At Clover, we're thinking about how we can leverage software to synthesize data in real time to build machine learning models that we put in the hands of our physicians. It's a totally different way of thinking about how you invest, spend, and get return on investment.

The analogy I use for Clover Assistant is the GPS. It provides useful, specific data that could inform a better route that supplements or complements a provider’s clinical care. Everyone finds that helpful. We're not trying to tell a doctor how to practice medicine.

HL: Did your background as a software engineer lead you to the broader value of open networks?

I have always seen an opportunity for technology to fix large-scale problems, and software engineers like to do that by creating structure and layers of abstraction. That's something networks of all kinds do well. 

This idea of breaking free of centralized, siloed hubs is an interesting trend across multiple areas of technology and is becoming more about how we live our lives every day. The trend of decentralizing from the traditional ''networks'' of employment, transport, power, connectivity, etc., is going to be the future.

Healthcare is the only place where we are centralizing more every day, and we need to reverse this trend.

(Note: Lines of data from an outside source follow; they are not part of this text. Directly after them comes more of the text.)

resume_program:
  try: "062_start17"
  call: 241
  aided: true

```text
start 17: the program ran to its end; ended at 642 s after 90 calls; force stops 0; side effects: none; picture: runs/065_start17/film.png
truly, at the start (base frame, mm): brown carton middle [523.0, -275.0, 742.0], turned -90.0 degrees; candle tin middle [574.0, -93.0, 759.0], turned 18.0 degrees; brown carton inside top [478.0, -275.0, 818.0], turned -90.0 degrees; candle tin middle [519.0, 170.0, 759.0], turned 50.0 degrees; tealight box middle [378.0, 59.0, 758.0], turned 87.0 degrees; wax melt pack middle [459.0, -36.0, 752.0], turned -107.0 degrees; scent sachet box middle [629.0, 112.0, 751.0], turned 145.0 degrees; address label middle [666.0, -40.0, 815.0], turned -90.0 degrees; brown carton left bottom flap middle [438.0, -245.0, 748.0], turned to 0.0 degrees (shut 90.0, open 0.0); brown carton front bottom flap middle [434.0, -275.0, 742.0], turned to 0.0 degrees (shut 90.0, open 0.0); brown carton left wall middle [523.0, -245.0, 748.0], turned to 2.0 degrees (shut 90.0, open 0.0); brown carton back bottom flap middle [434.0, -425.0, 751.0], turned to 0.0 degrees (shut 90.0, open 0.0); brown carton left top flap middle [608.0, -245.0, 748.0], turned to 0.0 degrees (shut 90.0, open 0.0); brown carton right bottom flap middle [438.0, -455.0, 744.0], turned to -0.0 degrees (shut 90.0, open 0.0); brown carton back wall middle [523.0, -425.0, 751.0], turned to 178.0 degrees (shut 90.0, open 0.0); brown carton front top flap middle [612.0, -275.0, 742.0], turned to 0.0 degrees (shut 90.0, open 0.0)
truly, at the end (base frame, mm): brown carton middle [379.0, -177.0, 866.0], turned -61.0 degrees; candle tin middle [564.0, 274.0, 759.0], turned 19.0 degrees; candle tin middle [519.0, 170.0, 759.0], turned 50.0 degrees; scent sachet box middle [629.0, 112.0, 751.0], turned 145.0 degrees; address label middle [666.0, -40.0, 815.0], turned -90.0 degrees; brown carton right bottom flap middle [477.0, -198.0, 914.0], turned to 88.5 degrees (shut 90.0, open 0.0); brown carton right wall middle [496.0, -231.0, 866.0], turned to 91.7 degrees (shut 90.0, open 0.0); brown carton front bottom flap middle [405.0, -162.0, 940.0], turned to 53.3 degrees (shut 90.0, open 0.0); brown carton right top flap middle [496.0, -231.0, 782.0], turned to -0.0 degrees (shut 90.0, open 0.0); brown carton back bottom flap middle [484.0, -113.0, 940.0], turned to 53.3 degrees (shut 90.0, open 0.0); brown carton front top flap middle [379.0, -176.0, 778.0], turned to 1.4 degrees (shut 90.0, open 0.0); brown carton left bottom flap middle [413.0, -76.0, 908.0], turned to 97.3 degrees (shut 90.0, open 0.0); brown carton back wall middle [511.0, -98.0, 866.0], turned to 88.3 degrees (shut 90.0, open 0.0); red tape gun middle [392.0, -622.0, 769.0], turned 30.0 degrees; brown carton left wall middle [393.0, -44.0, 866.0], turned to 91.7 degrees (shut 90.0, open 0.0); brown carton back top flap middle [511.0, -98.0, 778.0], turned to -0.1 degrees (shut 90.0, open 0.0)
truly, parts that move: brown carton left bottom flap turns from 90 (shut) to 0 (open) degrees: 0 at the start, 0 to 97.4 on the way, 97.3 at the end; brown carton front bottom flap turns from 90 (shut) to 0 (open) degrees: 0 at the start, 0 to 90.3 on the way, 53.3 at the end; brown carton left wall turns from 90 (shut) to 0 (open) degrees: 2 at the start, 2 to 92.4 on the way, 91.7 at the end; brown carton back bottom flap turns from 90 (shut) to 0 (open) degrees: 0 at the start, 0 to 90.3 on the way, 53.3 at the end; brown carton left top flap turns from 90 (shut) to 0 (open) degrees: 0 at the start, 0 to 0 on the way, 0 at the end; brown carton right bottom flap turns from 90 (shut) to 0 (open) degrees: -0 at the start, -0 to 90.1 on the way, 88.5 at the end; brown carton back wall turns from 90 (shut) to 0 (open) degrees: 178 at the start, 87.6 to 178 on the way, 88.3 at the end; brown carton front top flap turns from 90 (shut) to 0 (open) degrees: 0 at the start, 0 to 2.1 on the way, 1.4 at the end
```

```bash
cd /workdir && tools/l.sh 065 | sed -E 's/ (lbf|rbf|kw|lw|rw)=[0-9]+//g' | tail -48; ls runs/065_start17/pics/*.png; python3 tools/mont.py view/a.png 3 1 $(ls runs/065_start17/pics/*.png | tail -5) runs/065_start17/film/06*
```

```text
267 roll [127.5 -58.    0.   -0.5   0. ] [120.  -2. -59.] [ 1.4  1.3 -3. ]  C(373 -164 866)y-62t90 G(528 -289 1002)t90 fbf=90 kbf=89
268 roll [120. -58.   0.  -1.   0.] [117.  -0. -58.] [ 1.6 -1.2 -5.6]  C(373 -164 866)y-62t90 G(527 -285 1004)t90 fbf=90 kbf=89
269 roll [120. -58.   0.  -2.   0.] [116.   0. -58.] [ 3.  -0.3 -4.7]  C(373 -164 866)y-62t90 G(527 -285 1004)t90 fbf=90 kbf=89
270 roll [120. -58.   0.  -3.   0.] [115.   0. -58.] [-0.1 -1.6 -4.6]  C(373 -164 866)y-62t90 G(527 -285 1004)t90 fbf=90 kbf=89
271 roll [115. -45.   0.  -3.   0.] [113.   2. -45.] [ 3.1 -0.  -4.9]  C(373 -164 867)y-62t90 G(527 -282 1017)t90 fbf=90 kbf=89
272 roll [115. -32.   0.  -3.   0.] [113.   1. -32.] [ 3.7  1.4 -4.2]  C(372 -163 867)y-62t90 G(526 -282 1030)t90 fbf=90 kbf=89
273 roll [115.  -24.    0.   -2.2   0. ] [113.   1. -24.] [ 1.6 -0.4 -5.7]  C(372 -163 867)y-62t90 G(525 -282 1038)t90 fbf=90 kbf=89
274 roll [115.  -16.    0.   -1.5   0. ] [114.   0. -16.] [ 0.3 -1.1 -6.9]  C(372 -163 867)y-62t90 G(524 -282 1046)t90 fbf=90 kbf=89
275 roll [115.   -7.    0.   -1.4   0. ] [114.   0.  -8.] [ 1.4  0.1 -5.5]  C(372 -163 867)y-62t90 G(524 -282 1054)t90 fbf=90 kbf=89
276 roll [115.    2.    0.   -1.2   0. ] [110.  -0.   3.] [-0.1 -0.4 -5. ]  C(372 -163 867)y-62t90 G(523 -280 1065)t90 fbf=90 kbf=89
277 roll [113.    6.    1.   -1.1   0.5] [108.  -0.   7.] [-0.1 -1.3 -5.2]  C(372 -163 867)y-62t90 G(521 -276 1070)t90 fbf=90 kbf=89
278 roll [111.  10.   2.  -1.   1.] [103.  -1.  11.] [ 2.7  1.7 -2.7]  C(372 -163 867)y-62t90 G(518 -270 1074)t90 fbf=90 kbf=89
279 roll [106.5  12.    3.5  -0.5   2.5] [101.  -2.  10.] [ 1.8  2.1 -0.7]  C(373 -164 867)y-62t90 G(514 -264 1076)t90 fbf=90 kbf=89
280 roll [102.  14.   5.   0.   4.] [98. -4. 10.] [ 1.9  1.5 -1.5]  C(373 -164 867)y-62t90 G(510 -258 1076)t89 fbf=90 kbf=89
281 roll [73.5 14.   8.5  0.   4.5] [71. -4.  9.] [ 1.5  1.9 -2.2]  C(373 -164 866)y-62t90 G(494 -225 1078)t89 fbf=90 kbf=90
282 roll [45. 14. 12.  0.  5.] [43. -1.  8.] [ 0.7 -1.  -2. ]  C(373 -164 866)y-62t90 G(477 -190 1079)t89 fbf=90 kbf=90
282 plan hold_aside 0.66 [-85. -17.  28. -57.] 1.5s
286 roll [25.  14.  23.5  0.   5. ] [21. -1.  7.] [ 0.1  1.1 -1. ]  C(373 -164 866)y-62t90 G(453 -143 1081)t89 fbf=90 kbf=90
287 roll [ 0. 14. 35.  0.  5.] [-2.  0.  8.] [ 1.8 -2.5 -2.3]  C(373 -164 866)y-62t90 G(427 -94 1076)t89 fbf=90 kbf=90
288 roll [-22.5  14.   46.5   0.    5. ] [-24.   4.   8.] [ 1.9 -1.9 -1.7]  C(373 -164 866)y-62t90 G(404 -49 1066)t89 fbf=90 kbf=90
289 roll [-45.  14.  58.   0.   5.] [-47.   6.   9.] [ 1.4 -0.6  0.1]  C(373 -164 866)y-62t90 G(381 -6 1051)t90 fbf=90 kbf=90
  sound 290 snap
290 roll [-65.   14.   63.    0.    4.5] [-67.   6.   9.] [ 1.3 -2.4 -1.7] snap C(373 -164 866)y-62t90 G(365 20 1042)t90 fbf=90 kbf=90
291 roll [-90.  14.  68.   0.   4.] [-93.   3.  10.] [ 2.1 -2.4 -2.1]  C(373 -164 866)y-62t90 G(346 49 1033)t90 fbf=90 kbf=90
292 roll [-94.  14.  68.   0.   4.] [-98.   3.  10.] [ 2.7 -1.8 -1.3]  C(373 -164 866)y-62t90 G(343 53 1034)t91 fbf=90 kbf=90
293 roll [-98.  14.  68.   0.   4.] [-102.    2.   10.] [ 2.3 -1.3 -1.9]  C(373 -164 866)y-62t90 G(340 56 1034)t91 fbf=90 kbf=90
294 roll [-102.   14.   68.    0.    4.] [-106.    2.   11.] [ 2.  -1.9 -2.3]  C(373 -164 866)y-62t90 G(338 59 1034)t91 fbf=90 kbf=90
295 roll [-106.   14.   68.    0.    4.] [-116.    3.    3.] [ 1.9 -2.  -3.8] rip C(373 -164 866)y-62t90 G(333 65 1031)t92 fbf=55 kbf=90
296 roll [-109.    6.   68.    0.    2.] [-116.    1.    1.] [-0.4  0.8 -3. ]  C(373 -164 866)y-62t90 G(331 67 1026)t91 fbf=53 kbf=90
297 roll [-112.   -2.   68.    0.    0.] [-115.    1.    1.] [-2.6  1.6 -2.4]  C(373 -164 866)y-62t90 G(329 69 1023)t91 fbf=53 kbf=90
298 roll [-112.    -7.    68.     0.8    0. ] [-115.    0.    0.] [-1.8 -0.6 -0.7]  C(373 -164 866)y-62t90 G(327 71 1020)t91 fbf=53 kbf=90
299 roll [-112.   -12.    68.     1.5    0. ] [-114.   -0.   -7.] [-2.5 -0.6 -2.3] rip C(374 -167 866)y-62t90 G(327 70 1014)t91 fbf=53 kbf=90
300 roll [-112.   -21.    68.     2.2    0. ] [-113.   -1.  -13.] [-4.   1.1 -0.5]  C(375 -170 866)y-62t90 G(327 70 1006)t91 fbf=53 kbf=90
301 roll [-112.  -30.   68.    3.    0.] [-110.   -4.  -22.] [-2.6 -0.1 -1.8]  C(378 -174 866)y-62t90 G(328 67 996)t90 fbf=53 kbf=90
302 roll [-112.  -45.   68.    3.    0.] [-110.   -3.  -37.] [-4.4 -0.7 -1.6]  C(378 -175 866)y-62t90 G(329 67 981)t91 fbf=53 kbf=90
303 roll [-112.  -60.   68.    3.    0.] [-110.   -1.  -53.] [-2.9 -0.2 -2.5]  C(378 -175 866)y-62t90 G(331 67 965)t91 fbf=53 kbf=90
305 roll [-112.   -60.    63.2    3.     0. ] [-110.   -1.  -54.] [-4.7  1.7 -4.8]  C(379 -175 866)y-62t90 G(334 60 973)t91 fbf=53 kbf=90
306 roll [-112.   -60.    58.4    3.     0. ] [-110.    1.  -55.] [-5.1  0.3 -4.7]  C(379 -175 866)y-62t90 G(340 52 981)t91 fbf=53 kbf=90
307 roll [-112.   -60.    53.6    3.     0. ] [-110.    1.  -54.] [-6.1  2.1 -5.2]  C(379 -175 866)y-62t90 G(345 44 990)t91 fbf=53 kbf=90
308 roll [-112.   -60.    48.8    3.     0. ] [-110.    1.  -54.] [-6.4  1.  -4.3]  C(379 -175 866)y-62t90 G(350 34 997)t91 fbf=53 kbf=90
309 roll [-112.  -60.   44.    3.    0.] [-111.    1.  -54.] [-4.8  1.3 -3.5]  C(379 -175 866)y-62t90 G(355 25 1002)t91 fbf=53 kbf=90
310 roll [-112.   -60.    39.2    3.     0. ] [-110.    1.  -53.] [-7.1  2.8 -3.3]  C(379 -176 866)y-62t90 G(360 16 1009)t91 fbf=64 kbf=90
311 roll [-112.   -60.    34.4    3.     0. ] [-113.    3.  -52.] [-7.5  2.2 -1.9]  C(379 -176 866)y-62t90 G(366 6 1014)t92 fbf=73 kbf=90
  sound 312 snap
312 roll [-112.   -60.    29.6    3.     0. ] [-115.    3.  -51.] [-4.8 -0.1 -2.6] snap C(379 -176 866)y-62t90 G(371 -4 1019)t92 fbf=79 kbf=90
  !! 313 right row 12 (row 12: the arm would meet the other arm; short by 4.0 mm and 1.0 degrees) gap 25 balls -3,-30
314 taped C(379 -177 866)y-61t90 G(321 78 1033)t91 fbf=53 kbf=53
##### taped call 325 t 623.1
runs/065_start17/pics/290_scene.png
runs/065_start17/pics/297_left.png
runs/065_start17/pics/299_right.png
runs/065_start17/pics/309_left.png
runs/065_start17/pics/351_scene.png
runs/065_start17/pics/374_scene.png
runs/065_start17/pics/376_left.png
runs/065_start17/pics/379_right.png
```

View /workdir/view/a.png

It makes sense then that open and inclusive systems are also the future of healthcare. Open networks spur better, more accessible and often, more culturally appropriate care for our members. You can get care when and where it makes sense for you. Open architecture and interoperability allow our technology to seamlessly integrate with other systems, like virtual care.

To advance health equity—to truly help everyone—we need more open, distributed networks with broader care capability.

“The way I self-identify is that I like to solve problems—business problems, problems for society, and the world hopefully. I use my technical skills as a mechanism to solve those problems and then try to scale up to solve bigger and bigger problems.”

Laura Beerman is a freelance writer for HealthLeaders.


KEY TAKEAWAYS

Andrew Toy went from serving as Clover Health's CTO to becoming the president and board member before transitioning to CEO.

In an exclusive interview with HealthLeaders, Toy details his approach to the role, the physics of healthcare, Clover's approach to health equity, and more.